Energieberatung und Schadstoff Check von alten Immobilien

Alte Häuser leben von ihrer alten Geschichte und erzählen die Erlebnisse ihrer ehemaligen Bewohner. Wer den Kauf einer alten Immobilie mit Vergangenheit plant, sollte sich aber nicht nur von ihrem angehauchten Charme einfangen lassen. Denn häufig verbergen sich in der Substanz von älteren Gebäuden für den Laien unsichtbar Schadstoffe. Die Investition in eine gute Beratung und einen Schadstoff-Check vor dem Hauskauf lohnt sich und gibt mehr Sicherheit bei der eigenen Entscheidungsfindung.


Vorsicht vor gesundheitsschädlichen Baumaterialien

Leider sind ältere Immobilien häufig mit gesundheitsschädlichen Baumaterialien belastet und zu den häufigsten Achadstoffen zählt der krebserregende Asbest. Noch bis vor rund 20 Jahren war diese schädliche Mineralfaser häufiger Baustoff von Hitze- und Brandschutzeinrichtungen, Dachbedeckungen, notwendige Fassadenverkleidungen und auch Fußbodenbelägen. Werden die Asbestfasern in die Luft freigesetzt, zum Beispiel durch Renovierungsarbeiten, können diese Fasern Krebs auslösen. Gelegentlich gilt dies auch für ältere Glas- und ältere Steinwollen, die vor dem Jahr 2000 zur Wärmedämmung und Schalldämmung in die Gebäude eingebaut wurden. Als weitere Schadstoffe kamen Pentachrorphenol (PCP), Lindan, schädliche Kohlenwasserstoffe und weitere giftige Chemikalien zum Einsatz. Viele dieser giftigen Stoffe sind heute verboten und es gibt gute neue Holzschutzmitteln gegen Schädlinge, Fäulnis und Schimmel, die auch sehr wirksam sind. Das Problem mit den älteren Stoffen, die im alten Dachstuhl oder gar Fachwerk, an den Holzbauteilen, oder als Kleber im Parket und in anderen Bauwerken verarbeitet wurden, gasen auch noch nach Jahrzehnten aus dem Material.

Auch ungesunde natürliche Schadstoffe, zum Beispiel durch Schimmelbefall sind nicht immer vom Laien mit dem bloßem Auge zu erkennen, da sie sich auch etwas versteckt beispielsweise hinter Wandverkleidungen verstecken können. Es ist verständlich, dass Laien die vielzahl an verschiedenen Baustoffen nicht selber bewerten kann und deshalb haben sich Netzwerke, wie der BaugutachterScout, gebildet, die dem Bauherren bei der Bewertung seiner neuen Investition behilflich sein können.

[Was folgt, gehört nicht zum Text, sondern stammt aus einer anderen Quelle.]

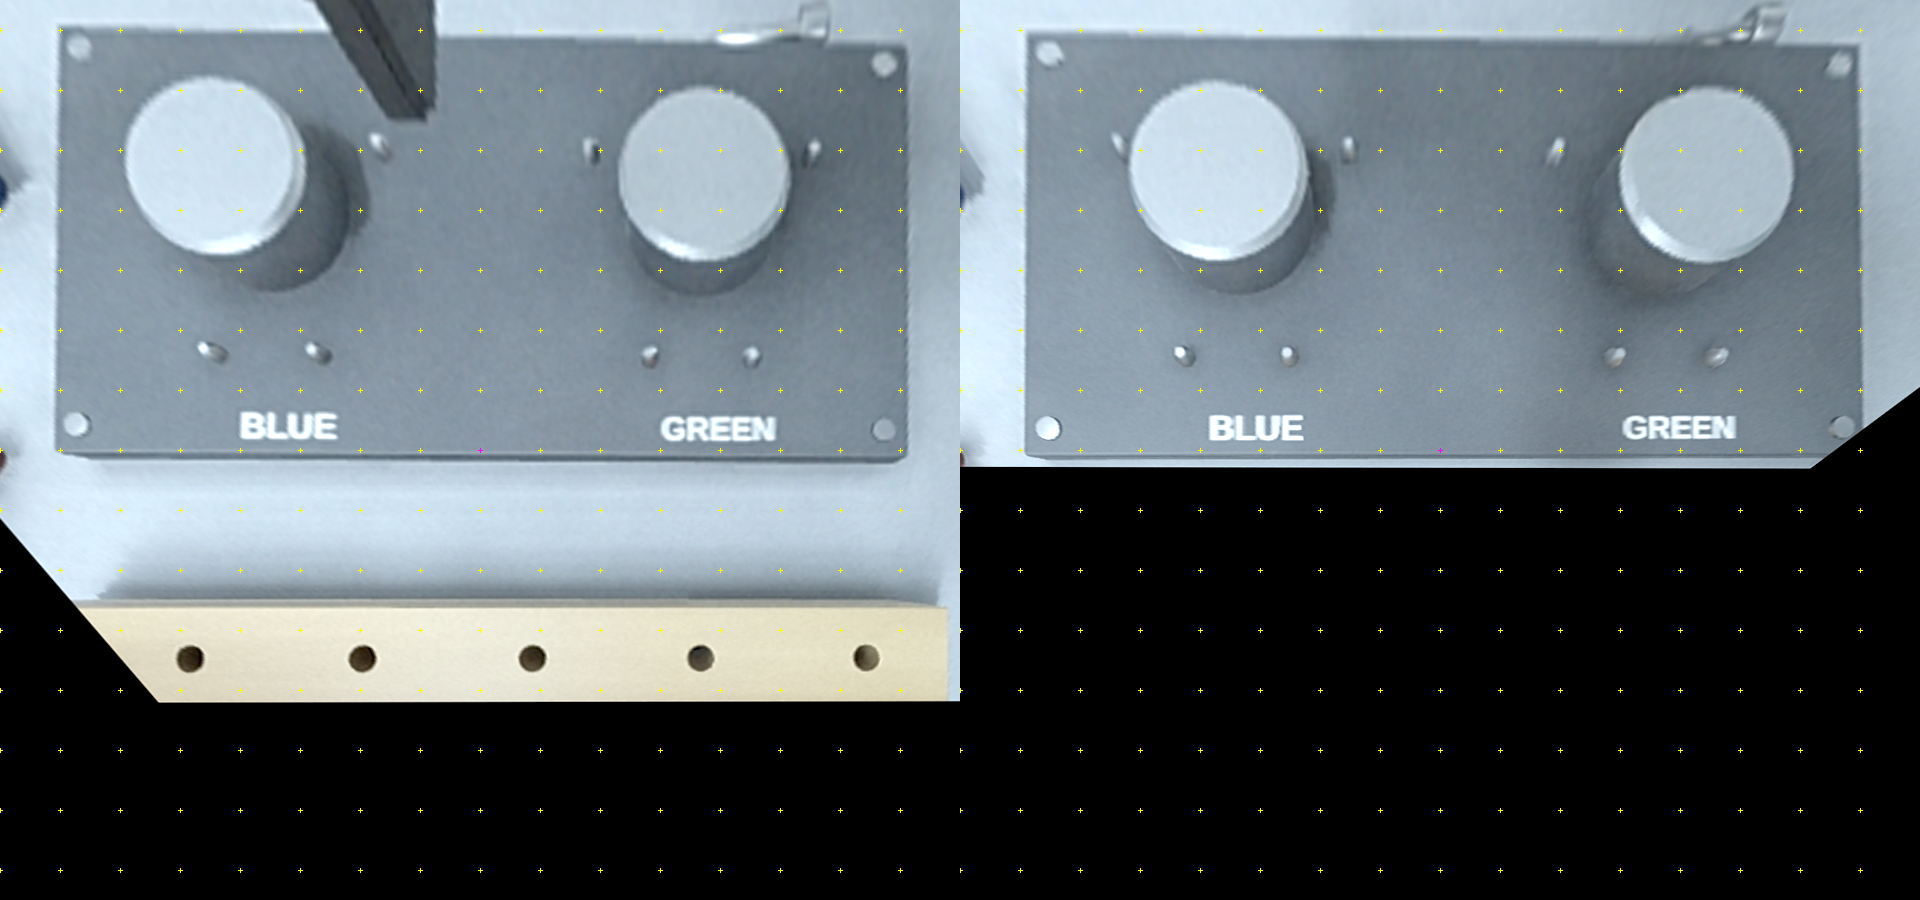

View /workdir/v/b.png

Experten untersuchen die Gefahrenquellen und ermitteln den Sanierungsbedarf

Mit einem Gutachten können die wichtigsten Schadstoffe im Altbau untersucht und mögliche Belastungen ermittelt werden. Die ermittelten Ergebnisse geben dem Käufer mehr Sicherheit, in ein möglichst schadstoffarmes Wohngebäude zu ziehen. Bei gefundener Schadstoffbelastungen weiß der neue Hausbesitzer, ob eine Sanierung möglich ist und mit welchen finanziellen Belastungen er dafür rechnen muss. Nebenbei kann er auch noch die energetische Sanierung seiner neuen – alten Immobilie überprüfen lassen und so einen Ansatz finden, wie er sein Gebäude sinnvoll saniert.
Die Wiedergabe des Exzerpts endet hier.